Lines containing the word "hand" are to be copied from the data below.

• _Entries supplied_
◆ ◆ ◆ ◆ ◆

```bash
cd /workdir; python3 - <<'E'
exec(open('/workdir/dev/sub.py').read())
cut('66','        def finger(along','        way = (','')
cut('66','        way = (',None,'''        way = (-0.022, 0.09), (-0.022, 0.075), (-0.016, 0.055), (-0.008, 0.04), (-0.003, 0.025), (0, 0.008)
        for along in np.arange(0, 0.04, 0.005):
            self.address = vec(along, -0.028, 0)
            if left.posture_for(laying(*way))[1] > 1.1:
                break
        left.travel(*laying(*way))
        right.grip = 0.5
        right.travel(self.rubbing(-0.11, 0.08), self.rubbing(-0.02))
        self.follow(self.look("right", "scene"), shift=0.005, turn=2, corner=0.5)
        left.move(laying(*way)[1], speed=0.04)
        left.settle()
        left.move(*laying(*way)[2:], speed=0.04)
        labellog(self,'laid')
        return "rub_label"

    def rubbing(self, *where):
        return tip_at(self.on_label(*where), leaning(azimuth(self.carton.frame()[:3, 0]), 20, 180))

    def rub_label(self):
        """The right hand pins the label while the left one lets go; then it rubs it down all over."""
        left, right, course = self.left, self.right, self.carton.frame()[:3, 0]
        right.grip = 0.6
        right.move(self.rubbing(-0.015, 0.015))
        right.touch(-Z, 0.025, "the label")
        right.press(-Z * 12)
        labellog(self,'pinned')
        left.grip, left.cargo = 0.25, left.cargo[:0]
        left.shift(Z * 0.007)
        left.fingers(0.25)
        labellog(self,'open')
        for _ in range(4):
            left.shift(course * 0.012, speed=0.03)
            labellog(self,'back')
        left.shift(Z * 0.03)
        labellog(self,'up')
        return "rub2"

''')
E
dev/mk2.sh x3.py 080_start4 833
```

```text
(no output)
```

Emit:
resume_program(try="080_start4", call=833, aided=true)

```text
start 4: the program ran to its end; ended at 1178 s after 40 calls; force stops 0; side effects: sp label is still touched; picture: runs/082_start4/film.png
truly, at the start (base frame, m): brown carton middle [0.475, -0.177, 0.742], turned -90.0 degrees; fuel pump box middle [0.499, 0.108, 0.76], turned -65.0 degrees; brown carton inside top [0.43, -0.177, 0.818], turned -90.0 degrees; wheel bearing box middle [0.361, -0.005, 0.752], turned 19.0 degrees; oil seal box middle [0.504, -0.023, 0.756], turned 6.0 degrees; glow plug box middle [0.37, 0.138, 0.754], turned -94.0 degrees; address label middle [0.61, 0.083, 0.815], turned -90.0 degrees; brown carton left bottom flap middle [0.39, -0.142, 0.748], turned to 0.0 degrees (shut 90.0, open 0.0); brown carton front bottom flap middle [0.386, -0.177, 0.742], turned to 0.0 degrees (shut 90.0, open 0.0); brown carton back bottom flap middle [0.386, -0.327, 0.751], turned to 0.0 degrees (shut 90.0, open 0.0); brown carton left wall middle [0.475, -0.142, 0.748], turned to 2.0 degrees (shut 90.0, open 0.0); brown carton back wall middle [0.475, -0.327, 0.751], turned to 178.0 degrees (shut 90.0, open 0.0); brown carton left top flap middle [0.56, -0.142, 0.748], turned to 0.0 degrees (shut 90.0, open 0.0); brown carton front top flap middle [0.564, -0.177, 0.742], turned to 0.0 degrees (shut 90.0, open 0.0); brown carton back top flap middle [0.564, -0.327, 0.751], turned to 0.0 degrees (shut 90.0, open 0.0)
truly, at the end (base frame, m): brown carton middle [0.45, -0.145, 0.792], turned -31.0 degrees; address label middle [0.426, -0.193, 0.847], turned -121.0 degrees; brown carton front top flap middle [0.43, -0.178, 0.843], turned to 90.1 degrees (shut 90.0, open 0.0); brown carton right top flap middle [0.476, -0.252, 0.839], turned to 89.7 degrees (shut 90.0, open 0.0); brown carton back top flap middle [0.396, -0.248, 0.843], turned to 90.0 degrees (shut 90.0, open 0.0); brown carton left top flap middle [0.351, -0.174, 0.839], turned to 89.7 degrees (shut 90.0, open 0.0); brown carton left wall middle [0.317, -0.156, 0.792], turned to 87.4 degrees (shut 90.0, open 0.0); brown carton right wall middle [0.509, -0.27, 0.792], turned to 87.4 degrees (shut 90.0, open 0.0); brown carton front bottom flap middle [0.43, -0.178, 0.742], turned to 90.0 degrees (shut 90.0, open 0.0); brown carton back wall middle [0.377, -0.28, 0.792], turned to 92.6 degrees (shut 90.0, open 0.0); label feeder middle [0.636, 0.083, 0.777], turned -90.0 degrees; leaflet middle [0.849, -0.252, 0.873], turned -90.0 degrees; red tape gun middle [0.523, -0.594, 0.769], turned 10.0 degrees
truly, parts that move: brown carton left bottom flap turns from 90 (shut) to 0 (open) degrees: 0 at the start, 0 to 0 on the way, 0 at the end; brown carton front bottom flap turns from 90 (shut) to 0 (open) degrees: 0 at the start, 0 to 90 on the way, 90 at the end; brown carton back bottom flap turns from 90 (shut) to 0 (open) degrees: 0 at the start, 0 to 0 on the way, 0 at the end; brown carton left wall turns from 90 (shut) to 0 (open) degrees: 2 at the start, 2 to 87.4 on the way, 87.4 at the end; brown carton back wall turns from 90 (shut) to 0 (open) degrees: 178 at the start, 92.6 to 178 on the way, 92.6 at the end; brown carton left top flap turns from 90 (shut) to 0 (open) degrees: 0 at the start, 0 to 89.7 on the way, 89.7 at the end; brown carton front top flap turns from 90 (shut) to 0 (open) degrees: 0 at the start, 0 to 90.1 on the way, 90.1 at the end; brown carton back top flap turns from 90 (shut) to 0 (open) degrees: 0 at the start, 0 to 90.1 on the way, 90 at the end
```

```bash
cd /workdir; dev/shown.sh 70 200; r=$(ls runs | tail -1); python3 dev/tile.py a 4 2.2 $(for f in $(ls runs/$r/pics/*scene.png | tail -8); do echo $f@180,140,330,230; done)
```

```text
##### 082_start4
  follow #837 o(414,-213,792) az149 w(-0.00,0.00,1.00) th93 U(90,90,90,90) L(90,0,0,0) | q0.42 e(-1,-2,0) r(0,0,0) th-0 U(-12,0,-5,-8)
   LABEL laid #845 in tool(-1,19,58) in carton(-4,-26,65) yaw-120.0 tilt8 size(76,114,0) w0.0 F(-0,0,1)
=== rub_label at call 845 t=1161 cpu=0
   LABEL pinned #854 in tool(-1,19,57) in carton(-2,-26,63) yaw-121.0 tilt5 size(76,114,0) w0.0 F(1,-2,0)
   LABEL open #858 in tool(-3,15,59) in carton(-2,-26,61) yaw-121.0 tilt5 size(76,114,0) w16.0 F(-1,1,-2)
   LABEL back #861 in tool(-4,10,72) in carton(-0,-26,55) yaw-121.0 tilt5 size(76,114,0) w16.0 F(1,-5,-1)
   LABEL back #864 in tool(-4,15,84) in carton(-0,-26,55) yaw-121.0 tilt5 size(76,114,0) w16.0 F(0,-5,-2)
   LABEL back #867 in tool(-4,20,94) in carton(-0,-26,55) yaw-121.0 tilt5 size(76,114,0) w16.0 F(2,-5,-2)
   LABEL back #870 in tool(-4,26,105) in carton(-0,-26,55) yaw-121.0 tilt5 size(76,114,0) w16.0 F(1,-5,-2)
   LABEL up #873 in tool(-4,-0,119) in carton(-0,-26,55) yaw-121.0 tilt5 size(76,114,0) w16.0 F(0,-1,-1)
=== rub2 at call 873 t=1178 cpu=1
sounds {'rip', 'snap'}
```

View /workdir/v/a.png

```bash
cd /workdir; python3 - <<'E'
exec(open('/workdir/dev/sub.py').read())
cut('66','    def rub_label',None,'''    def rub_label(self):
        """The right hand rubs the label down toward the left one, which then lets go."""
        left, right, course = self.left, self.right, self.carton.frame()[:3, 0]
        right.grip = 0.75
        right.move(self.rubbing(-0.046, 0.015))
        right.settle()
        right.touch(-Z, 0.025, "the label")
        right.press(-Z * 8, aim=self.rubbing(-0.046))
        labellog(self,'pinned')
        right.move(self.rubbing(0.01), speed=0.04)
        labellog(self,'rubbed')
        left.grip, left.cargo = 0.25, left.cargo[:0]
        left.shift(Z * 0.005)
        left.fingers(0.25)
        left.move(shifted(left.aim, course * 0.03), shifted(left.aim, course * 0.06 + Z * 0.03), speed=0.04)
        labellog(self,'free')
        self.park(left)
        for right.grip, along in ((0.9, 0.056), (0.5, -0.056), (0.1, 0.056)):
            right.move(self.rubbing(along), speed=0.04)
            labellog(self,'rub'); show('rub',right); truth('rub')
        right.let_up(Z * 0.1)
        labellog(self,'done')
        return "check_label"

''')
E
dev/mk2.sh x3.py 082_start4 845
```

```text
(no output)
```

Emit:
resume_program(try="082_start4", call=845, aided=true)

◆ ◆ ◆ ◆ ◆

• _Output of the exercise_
        """The right hand pins the label while the left one lets go; then it rubs it down all over."""
        """The right hand rubs the label down toward the left one, which then lets go."""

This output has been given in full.